Идиоты… идиоты же! У них семьи… У Герта дети маленькие. И я ему никто. Так, коллега. С Валтэном мы хоть действительно друзья, летали вместе много. А тут… Да какие вообще могут быть соображения, когда сейчас им предстоит вернуться к этим вот охранникам, к этому же кошмару… и на это они готовы?! Чего ради?
Ради меня? Но я же прошу, я умоляю их улететь. И мне не плохо вовсе.
Просто они почему-то думают, что могут решать за меня…

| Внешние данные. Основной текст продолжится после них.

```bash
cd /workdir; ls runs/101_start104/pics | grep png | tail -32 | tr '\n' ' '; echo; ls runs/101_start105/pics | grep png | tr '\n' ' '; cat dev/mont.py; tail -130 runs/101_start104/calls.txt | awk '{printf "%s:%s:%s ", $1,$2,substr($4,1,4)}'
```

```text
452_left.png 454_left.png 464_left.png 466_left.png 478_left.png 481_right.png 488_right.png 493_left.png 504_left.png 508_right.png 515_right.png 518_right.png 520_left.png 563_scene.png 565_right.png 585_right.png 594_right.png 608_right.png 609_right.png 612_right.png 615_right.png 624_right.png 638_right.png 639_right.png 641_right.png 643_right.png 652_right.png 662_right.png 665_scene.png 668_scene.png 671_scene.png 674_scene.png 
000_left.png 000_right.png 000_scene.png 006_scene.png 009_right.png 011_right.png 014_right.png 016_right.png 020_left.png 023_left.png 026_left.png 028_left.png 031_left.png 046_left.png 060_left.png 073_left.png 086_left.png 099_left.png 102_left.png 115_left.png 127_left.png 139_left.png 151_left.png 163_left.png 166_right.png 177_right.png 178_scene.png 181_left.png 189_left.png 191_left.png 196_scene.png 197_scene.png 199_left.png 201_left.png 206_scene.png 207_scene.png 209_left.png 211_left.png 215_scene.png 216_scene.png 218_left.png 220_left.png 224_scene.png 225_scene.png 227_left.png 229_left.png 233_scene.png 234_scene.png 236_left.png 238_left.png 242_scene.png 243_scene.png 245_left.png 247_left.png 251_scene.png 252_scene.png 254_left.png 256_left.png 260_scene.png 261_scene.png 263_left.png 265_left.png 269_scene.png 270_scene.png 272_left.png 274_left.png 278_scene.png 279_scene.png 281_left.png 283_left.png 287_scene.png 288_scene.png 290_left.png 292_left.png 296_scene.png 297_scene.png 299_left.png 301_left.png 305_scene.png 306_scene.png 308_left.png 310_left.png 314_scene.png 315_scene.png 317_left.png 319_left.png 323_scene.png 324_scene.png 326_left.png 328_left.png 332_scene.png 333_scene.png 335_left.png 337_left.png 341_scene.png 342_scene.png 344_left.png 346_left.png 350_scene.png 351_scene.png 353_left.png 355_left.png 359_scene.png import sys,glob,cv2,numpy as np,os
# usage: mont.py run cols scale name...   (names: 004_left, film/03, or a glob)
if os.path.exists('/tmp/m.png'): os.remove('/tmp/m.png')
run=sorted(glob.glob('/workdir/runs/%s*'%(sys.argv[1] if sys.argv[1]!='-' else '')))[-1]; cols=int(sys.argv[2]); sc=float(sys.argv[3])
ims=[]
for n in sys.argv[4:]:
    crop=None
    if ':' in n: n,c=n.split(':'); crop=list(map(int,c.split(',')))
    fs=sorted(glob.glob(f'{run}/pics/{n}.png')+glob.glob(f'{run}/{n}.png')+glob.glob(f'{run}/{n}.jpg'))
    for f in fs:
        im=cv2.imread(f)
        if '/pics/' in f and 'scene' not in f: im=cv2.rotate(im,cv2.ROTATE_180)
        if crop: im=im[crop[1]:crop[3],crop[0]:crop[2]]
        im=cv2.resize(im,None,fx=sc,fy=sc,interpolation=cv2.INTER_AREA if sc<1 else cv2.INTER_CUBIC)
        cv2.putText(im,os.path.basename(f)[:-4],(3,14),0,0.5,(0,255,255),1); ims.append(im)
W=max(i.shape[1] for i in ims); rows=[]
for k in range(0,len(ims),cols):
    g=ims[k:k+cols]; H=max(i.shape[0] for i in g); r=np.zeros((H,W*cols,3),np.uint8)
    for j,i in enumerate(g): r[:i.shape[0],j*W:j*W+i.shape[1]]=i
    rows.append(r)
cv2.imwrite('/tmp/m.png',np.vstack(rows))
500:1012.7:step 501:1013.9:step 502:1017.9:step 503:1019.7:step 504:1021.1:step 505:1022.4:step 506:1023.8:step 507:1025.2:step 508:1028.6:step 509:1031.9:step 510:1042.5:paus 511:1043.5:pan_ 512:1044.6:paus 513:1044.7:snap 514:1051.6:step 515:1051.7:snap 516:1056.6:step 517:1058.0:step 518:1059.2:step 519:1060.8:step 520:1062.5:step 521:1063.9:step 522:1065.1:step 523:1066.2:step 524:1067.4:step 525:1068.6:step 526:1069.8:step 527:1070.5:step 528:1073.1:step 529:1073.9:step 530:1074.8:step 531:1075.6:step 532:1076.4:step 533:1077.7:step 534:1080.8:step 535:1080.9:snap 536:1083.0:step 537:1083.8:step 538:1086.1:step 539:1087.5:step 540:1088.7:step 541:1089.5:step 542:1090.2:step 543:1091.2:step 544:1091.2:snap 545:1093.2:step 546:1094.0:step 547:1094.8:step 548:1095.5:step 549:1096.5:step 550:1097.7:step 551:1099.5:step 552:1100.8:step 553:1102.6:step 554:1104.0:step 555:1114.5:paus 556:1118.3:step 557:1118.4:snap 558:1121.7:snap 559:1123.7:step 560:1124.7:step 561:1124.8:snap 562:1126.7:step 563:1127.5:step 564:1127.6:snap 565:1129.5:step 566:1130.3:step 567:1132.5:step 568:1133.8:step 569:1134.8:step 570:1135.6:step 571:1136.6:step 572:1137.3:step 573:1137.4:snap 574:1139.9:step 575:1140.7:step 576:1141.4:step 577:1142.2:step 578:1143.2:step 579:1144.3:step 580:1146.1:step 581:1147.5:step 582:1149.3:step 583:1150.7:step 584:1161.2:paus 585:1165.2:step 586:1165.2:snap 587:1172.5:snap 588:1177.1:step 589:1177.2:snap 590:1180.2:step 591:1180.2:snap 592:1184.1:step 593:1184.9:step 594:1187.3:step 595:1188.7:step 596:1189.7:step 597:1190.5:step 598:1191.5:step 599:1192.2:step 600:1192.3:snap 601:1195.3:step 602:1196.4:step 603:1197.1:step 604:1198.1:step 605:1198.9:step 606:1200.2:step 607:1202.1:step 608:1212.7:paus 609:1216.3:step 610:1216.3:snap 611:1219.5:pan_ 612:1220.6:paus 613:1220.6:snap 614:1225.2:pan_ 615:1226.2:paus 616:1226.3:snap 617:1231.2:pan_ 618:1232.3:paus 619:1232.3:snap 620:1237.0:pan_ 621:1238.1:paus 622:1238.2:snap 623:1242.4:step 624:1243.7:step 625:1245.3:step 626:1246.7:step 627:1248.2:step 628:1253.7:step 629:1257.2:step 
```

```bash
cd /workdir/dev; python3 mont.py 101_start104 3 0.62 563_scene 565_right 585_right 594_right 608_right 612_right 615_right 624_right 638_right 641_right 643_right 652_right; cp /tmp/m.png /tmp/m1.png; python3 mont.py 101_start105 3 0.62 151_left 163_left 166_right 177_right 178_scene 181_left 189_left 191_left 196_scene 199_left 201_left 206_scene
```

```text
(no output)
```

Интересно, мог бы Цхарн ради меня согласиться на такой вот ужас?
Что это я думаю? Он наверняка умеет отключать ощущения боли. Для него все это вообще не имеет никакого значения. Он же не человек.
Не человек. А это — люди. Всего лишь люди. Ненавижу людей! Ненавижу их самомнение, их желание решать за меня…
Ничего, возник внутри какой-то голос, мягкий и тихий, приятный, как журчание ручейка, — ничего… ты их больше не увидишь. Их увезут… Они просто исчезнут из твоей жизни. Ты забудешь. Да, на пути к Настоящему могут быть и такие препятствия… но ты преодолеешь и это. Невозможно остаться чистеньким и красивым, если хочешь сделать в жизни что-то стоящее.
— Валтэн! — крикнул я. — Прошу тебя! Пожалуйста! Пожалуйста! Я должен остаться здесь!
Герт поднял ко мне окровавленное лицо.
— Кто-то заставляет тебя остаться здесь, Ландзо? Кто-то держит тебя? Почему ты должен?
Он говорил удивительно мягко, словно это я был изранен и не мог двигаться, а он меня успокаивал: ничего, мол, потерпи, пройдет.
Я почувствовал позыв к рыданию. Еще этого не хватало. Слезы побежали по щекам. Не могу… не могу. Цхарн, я недостоин.
Ты достоин, убеждал меня внутренний голос. Ты сможешь. Это же так просто…
Я упал на колени перед Валтэном.
— Прошу тебя… пожалуйста… я был с тобой, Валтэн. Но я же анзориец. Пойми. Я не смогу… если вас убьют… я не могу. Я должен быть здесь.
— Только не так, — сказал Валтэн, — ты сам чувствуешь — не так? Идем, Ландзо… ты потом вернешься, если захочешь.
Потом… потом не получится. Мне уже не вернуть завоеванных позиций. И Цхарн отвергнет меня как недостойного.
Цхарн…
Я вдруг почувствовал мягкое, легкое прикосновение к голове. Я был уже не здесь… Я успокоился.
Все происходящее потеряло свое значение. Ведь не нервничаем же мы из-за червей, насаженных на крючок, когда рыбачим?